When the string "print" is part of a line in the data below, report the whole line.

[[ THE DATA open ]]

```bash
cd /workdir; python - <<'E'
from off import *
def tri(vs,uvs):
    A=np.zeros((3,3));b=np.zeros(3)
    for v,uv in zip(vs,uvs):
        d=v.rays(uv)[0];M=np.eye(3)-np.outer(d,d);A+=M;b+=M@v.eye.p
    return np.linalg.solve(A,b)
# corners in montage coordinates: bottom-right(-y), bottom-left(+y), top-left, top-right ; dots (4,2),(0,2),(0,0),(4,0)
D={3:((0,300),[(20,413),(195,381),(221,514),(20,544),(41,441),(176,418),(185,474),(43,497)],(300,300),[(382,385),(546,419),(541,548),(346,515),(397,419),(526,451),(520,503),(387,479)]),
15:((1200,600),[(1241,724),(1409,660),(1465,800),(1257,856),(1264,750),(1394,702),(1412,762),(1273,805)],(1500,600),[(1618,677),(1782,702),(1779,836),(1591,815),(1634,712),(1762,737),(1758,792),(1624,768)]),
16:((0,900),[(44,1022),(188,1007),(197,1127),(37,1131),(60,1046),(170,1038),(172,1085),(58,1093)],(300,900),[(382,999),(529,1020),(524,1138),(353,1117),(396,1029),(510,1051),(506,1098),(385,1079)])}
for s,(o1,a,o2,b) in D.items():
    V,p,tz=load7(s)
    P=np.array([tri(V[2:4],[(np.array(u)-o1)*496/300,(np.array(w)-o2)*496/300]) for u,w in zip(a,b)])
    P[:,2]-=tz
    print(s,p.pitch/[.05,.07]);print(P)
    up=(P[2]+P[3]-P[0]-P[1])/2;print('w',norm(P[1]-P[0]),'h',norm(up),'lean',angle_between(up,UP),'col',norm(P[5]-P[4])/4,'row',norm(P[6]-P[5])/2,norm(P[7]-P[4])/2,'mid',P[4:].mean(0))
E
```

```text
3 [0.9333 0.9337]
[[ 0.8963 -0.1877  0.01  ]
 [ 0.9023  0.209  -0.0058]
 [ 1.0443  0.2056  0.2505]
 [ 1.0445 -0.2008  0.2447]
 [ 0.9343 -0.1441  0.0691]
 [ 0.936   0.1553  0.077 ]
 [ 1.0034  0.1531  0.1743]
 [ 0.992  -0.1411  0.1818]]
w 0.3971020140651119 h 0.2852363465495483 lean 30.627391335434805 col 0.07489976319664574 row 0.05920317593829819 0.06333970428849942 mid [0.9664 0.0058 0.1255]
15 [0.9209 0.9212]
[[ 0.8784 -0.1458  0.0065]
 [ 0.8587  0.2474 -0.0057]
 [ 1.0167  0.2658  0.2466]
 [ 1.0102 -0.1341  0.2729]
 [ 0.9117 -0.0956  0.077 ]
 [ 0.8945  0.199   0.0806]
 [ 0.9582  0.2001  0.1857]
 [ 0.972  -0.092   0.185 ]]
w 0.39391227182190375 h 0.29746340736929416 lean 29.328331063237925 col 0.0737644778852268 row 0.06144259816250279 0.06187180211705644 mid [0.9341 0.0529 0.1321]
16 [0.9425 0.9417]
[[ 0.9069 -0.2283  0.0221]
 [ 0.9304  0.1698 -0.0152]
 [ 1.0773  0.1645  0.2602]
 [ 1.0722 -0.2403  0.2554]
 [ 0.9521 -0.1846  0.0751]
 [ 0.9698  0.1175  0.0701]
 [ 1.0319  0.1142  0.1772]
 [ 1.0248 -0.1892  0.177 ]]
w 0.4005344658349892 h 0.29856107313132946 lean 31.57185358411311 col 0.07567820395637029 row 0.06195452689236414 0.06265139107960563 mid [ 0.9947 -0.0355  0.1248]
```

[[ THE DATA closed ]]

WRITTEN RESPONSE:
    print(s,p.pitch/[.05,.07]);print(P)
    up=(P[2]+P[3]-P[0]-P[1])/2;print('w',norm(P[1]-P[0]),'h',norm(up),'lean',angle_between(up,UP),'col',norm(P[5]-P[4])/4,'row',norm(P[6]-P[5])/2,norm(P[7]-P[4])/2,'mid',P[4:].mean(0))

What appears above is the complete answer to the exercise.